Stesse attività sono state condotte anche a Follonica e nei comuni limitrofi; specie all’esterno dei locali, come una discoteca, dove nell’ambito dei controlli ai giovani in procinto di entrare, i Carabinieri hanno trovato un 15enne in possesso di un coltello a serramanico con lama di 10 centimetri. Il ragazzo era stato visto avvicinarsi a una pianta dove aveva lanciato qualcosa per poi allontanarsi. Il movimento sospetto era stato colto dal personale addetto alla sicurezza del locale, che ha poi allertato i Carabinieri.

Il minorenne è stato pertanto condotto in caserma, identificato e, dopo gli atti necessari, affidato ai genitori.

Anche nella zona collinare e amiatina, i controlli a setaccio in ottica di contrasto ai reati contro il patrimonio e allo spaccio hanno portato i loro frutti, tanto che un uomo straniero è stato arrestato in flagranza di reato, con ipotesi di detenzione a fini di spaccio.

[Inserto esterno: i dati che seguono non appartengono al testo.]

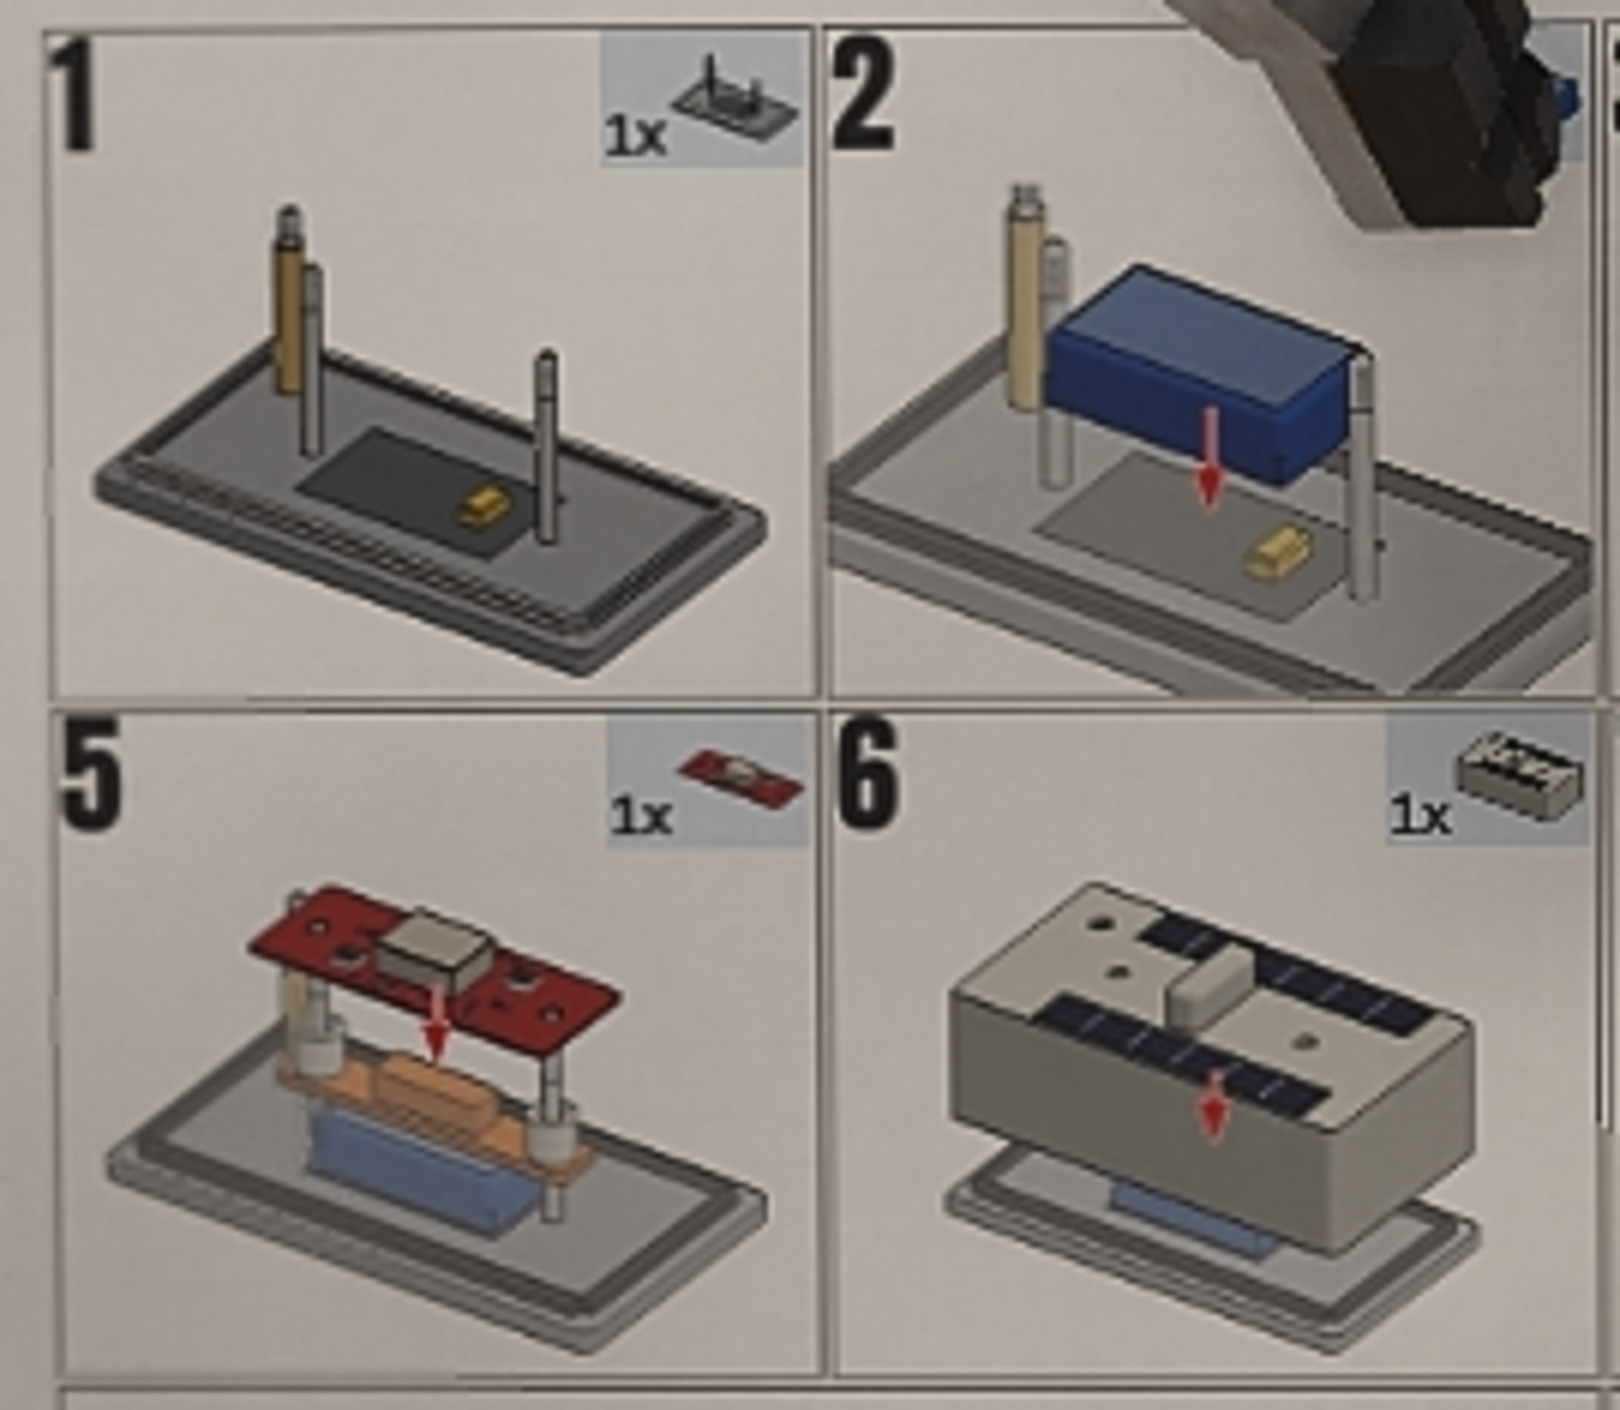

L’uomo, irregolare sul territorio, era stato individuato in un’area boschiva e, dopo un breve inseguimento, bloccato e ricondotto sul punto, dove aveva allestito, nel cuore del bosco, un bivacco da cui gestiva un importante spaccio di droga. Sul posto infatti sono state trovate 30 dosi di cocaina, 10 grammi di hashish e circa 30 dosi di eroina, oltre a un coltello e diversi telefoni cellulari.

Una volta in caserma, gli accertamenti hanno fatto emergere, a carico del fermato, un ordine di carcerazione della Procura Generale di Firenze, per una condanna a 1 anno e 8 mesi per stupefacenti. Infine, l’uomo era risultato essere rientrato in Italia a seguito di espulsione avvenuta in precedenza, con accompagnamento alla frontiera: terzo motivo per cui l’uomo è finito in carcere.